Miles de desaparecidos

Alrededor de 75.000 personas han sido detenidas por las fuerzas de seguridad del gobierno y han desaparecido en una maraña de centros de detención. Otras muchas han sido encarceladas por haberse atrevido a hablar sobre la situación en Siria o por ser sospechosas de oponerse al régimen. Abogados, médicos, periodistas han sido encarcelados simplemente por haber hecho su trabajo.
Sus familiares siguen buscándolos sin saber si están vivos o muertos.

Fadwa Mahmoud ha descrito la agonía de no conocer la suerte o el paradero de su esposo, Abdulaziz Al Kheir, y de su hijo, Maher Tahan, desde el 20 de septiembre de 2012.

Torturas, exterminio, ejecuciones extrajudiciales, moneda corriente

La tortura no es algo nuevo en Siria.

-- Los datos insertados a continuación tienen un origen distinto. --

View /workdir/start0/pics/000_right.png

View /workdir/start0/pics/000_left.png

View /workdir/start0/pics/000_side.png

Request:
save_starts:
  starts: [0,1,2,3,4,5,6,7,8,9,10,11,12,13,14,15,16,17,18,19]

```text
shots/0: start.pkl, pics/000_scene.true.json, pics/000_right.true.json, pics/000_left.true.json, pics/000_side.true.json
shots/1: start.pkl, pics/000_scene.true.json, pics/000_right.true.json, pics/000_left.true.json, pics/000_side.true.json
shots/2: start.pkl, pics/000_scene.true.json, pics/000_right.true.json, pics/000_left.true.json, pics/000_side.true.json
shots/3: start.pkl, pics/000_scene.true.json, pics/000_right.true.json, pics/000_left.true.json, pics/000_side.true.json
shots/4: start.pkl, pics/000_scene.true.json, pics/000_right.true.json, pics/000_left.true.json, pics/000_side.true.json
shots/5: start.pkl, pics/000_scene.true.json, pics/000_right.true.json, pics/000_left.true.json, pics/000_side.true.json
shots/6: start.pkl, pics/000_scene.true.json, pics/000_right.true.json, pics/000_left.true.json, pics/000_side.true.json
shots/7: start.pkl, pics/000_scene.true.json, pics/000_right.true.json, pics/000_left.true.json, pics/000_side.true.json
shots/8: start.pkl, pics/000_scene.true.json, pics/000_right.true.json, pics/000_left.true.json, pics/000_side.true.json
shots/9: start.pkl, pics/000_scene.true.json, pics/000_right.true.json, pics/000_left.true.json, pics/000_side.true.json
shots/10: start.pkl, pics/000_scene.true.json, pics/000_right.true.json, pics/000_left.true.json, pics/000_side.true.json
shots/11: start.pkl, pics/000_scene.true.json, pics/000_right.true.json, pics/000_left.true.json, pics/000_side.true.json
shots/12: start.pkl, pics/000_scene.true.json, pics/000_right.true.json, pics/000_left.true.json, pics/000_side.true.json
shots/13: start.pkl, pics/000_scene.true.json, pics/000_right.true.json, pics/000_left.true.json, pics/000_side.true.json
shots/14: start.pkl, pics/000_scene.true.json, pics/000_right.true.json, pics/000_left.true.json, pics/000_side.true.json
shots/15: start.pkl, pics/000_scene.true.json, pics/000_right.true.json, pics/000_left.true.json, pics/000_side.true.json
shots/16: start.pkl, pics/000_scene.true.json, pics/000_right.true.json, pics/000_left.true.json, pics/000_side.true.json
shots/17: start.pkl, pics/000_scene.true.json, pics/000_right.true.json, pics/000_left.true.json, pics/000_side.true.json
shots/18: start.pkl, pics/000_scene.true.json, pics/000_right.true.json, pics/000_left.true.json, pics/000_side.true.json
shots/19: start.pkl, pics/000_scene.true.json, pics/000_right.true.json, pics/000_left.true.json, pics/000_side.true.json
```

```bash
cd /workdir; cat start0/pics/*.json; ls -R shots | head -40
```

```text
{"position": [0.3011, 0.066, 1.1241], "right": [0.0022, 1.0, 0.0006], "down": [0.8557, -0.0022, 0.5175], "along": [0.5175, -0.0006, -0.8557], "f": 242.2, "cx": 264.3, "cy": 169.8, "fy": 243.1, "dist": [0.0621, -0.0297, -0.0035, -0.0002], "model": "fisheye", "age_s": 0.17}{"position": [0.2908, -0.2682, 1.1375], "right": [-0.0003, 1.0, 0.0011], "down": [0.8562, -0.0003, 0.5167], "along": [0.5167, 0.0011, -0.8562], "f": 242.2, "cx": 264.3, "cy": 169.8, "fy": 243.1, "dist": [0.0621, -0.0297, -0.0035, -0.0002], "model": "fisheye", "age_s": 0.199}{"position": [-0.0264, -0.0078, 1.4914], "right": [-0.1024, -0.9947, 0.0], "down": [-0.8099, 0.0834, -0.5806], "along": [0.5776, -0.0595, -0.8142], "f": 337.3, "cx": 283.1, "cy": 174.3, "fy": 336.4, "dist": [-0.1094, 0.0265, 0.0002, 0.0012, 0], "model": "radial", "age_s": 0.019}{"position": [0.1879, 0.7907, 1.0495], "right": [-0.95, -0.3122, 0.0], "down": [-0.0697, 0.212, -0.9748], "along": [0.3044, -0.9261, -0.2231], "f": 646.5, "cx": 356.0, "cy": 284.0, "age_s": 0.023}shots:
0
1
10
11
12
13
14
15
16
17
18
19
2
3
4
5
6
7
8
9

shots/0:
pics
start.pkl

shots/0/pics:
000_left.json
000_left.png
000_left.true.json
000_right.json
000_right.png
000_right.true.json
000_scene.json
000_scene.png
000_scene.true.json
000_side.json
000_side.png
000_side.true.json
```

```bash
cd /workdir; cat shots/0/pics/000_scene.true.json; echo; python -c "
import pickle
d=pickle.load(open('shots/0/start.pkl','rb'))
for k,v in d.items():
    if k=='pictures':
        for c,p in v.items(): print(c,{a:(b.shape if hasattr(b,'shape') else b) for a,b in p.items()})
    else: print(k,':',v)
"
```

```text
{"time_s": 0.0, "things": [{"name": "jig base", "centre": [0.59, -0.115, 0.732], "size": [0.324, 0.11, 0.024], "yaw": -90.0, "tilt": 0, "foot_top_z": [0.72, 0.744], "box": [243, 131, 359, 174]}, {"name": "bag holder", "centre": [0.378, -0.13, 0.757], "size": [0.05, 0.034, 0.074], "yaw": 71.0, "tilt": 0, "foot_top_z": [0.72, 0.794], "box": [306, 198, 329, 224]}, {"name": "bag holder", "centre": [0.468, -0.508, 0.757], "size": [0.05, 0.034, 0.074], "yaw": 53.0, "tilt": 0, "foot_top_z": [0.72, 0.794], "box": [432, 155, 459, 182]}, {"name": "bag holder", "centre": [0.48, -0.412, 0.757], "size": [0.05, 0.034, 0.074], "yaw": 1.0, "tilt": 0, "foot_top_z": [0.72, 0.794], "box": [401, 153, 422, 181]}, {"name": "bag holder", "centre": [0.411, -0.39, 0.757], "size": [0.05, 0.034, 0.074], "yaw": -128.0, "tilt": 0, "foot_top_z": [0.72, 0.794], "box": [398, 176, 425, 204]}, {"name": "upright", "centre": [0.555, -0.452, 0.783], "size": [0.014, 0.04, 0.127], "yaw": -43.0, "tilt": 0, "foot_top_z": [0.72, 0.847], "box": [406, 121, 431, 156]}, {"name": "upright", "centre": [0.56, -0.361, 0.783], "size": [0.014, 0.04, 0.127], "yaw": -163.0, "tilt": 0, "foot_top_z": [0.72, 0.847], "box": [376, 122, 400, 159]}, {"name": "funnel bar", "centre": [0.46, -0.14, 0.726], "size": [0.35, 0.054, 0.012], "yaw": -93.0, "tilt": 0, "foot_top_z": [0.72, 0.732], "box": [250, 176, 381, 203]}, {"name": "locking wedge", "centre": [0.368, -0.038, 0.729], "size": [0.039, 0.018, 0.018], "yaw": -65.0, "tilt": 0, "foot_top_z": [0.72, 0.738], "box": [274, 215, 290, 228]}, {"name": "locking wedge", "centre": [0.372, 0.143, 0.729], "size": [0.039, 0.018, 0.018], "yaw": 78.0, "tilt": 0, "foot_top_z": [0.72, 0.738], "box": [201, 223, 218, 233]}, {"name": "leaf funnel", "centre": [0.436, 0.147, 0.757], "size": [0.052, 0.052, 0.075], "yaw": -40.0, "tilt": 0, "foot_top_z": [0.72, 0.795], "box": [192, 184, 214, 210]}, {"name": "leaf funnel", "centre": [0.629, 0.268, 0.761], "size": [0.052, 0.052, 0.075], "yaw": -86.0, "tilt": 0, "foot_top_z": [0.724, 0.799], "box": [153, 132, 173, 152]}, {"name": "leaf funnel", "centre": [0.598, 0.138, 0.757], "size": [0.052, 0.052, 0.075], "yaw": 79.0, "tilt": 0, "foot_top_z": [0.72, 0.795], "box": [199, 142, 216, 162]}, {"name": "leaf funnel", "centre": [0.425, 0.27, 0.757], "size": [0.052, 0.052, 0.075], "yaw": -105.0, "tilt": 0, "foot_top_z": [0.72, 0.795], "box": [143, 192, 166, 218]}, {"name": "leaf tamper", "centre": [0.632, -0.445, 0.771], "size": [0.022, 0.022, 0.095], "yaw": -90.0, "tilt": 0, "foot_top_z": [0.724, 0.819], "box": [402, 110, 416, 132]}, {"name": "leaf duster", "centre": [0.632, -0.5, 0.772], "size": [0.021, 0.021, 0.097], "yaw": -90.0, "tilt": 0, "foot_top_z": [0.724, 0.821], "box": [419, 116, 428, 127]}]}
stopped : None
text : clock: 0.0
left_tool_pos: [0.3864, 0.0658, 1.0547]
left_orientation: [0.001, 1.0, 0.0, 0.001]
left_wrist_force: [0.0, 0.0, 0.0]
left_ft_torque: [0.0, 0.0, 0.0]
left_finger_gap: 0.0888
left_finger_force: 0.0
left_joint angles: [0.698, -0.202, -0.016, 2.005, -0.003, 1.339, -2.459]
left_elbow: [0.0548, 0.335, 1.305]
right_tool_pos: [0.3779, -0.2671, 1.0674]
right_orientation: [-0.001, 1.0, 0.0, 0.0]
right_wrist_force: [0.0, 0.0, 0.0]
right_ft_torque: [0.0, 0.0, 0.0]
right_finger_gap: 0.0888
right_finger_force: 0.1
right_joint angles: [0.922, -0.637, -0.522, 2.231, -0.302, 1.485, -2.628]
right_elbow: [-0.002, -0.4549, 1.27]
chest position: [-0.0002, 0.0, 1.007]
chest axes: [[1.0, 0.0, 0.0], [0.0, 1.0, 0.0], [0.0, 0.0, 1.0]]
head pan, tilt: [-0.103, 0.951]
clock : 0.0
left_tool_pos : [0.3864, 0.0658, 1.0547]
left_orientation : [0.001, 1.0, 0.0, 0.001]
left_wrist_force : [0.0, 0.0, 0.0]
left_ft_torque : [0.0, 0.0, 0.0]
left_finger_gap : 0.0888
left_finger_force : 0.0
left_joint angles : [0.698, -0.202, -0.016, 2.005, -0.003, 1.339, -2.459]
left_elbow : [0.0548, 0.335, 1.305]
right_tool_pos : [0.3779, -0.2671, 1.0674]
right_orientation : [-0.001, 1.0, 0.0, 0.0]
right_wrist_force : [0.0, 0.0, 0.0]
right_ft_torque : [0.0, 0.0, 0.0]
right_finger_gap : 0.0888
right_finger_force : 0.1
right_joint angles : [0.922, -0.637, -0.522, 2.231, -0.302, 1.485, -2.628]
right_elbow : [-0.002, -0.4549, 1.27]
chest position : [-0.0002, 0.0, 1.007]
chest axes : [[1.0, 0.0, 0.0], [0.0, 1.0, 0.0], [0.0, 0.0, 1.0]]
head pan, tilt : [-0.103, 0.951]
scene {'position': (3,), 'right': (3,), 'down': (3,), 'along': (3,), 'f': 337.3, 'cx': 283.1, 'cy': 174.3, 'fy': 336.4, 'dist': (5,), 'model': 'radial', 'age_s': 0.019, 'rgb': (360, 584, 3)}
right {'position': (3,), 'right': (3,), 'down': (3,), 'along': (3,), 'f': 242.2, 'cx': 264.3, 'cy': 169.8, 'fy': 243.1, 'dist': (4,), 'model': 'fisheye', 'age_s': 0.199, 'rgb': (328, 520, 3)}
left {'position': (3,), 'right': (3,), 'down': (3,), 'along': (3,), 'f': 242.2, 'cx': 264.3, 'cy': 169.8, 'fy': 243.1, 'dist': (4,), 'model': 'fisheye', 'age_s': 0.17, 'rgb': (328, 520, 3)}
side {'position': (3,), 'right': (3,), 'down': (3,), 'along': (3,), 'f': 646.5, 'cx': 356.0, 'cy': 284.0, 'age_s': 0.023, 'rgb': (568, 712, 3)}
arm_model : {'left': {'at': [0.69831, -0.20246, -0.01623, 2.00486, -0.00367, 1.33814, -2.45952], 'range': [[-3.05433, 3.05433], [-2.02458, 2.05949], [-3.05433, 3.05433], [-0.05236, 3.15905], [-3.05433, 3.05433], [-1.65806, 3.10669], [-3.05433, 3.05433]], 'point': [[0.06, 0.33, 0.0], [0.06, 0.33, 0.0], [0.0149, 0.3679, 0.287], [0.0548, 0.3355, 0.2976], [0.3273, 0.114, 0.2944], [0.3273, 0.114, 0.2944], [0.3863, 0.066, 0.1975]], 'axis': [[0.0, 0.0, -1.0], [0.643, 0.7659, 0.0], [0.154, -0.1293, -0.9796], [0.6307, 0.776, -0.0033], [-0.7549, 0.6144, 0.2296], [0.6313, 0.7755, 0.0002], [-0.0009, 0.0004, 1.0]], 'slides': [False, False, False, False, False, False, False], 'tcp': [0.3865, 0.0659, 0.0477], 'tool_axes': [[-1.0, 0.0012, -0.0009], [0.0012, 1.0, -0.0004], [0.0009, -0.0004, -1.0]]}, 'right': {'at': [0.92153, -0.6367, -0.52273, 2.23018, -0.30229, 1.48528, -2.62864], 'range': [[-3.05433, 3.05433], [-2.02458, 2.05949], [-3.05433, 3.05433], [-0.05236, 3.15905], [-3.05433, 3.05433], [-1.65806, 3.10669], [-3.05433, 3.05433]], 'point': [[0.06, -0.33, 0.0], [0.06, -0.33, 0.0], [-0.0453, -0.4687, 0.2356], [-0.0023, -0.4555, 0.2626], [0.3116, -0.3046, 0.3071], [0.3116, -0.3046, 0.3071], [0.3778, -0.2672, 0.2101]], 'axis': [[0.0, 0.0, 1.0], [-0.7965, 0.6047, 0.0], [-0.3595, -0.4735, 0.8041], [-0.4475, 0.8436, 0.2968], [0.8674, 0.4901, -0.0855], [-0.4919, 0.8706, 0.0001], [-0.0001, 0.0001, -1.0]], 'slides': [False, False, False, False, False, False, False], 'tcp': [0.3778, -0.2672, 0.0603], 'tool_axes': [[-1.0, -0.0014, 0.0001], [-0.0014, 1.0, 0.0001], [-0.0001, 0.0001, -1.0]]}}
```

Desde hace varias décadas, las fuerzas gubernamentales recurren a ella para aplastar a la disidencia. Pero desde 2011, la violencia contra los detenidos ha aumentado tanto en cantidad como en brutalidad. Tan sólo en la prisión militar de Saydnaya, miles de personas supuestamente críticas con el régimen han sido ejecutadas extrajudicialmente en ahorcamientos masivos rodeados del máximo secreto. Además, más de 17.000 reclusos han muerto exterminados tras sufrir reiteradas torturas y ser privados sistemáticamente de comida, agua, medicamentos y atención médica. Es inconcebible que estas prácticas en gran escala y sistemáticas no hayan sido autorizadas en los máximos niveles del gobierno sirio.